Any ideas are welcome. Thanks!
One session-failover / session-replication solution for tomcat is memcached-session-manager (msm), supporting both sticky and non-sticky sessions. msm uses memcached (or any backend speaking the memcached protocol) as backend for session backup/storage.
In sticky mode sessions are still kept in tomcat, and memcached is only used as an additional backup - for session failover.
In non-sticky mode sessions are only stored in memcached and no longer in tomcat, as with non-sticky sessions the session-store must be external (to avoid stale data).
There's also special support for membase / membase buckets, which is useful for hosted solutions where you get access to a certain bucket with the appropriate authentication.

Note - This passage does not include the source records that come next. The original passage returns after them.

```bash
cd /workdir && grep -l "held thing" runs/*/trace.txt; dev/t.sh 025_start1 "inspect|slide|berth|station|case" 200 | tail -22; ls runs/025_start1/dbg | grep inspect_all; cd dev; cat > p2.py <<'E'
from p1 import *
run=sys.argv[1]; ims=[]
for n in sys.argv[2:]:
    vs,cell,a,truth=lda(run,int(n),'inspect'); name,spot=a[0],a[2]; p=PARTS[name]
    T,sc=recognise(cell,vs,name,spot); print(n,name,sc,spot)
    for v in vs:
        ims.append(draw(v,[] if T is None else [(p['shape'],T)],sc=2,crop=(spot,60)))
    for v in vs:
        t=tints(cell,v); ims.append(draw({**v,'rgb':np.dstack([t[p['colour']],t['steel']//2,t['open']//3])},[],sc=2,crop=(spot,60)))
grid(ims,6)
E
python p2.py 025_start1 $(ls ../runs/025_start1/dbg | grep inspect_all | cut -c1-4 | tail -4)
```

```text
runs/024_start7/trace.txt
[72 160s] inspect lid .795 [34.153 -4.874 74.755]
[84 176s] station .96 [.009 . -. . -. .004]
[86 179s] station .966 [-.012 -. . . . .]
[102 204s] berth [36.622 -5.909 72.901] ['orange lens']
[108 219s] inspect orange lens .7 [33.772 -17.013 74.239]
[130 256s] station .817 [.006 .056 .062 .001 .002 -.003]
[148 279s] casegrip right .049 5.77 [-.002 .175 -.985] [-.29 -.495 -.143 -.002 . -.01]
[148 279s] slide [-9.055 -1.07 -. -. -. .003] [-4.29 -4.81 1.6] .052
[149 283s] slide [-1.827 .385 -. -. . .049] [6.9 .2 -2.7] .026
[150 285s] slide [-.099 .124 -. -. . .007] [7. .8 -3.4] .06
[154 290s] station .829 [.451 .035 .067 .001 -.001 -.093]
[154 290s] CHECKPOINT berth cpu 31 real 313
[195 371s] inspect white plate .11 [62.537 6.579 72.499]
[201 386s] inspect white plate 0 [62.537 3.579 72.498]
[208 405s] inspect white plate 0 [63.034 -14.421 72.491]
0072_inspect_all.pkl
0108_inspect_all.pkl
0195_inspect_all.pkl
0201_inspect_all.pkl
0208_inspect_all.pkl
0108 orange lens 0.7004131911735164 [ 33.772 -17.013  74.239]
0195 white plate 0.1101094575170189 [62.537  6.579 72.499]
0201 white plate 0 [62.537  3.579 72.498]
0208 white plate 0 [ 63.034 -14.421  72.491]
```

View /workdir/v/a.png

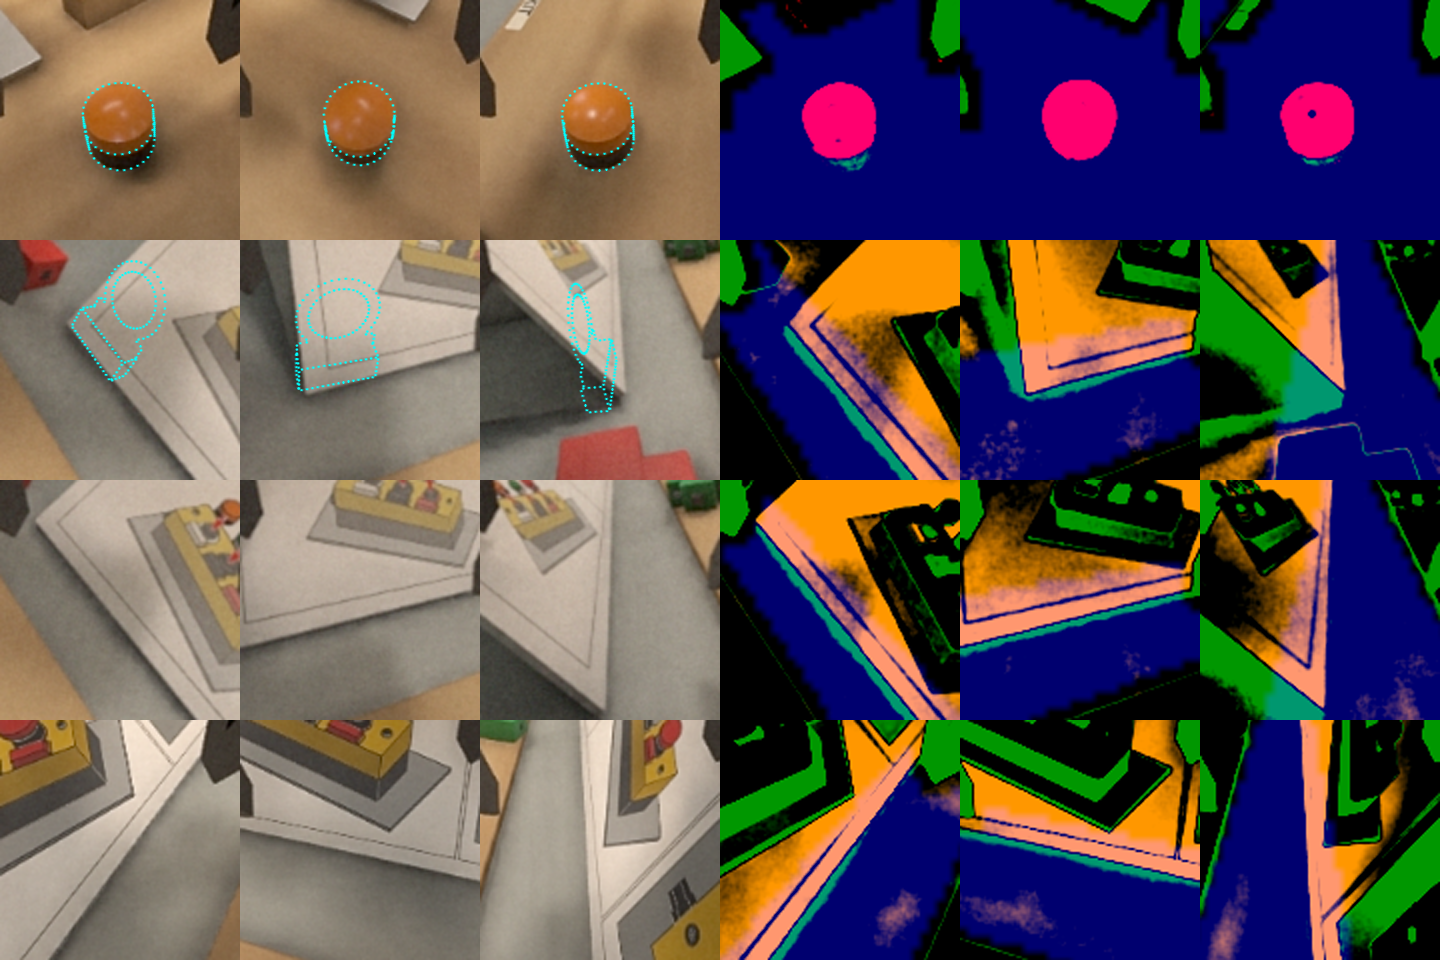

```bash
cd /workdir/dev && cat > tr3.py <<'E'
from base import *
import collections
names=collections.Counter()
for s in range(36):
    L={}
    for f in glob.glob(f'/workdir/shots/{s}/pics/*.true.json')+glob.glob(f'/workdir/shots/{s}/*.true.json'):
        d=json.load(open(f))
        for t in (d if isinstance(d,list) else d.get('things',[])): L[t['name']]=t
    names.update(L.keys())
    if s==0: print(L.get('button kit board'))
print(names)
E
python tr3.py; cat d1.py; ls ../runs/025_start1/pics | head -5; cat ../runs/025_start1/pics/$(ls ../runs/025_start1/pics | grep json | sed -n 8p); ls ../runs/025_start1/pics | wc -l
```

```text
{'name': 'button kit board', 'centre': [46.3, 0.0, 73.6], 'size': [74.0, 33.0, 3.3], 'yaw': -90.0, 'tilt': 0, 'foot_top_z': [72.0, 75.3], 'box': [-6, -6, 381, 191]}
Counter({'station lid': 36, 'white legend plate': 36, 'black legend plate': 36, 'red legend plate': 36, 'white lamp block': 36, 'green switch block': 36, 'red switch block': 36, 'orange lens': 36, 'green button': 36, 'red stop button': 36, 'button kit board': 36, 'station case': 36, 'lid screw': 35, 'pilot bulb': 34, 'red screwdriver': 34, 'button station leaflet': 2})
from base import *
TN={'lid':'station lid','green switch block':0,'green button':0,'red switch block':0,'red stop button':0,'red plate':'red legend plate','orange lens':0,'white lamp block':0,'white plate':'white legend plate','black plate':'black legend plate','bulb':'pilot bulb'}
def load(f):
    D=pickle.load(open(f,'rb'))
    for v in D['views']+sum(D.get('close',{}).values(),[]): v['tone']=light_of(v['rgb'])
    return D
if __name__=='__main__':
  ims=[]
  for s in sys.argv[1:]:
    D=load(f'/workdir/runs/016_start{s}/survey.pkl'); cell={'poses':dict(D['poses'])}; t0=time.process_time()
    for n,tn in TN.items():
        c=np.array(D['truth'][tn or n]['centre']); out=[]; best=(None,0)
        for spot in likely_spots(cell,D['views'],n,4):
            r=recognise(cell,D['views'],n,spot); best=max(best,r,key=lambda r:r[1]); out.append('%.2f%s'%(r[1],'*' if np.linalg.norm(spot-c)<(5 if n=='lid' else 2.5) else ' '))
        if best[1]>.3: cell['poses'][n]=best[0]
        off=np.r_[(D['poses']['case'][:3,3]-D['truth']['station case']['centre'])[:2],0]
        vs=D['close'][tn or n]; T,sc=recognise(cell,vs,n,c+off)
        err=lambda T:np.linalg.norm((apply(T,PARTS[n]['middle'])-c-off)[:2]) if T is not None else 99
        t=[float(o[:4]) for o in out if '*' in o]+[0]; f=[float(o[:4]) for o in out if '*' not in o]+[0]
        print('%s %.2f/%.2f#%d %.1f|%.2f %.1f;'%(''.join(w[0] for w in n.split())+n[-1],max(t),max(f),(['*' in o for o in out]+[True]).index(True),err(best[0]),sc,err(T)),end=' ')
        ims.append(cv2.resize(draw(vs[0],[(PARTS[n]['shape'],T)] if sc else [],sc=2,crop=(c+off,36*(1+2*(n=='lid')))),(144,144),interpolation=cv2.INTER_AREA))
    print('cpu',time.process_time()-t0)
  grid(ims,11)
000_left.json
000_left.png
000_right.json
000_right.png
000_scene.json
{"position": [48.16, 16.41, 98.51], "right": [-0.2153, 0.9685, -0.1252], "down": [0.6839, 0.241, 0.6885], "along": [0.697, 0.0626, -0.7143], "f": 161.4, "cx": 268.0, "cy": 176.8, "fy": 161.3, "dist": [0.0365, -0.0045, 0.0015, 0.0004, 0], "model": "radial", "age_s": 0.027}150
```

Session serialization is pluggable, so you're not tied to java serialization (and classes implementing Serializable). E.g. there's a kryo serializer available, which is one of the fastest serialization strategies available.
The msm home page mainly describes the sticky session approach, for details regarding non-sticky sessions you might search or ask on the mailing list.
Details and examples regarding the configuration can be found in the msm wiki (SetupAndConfiguration).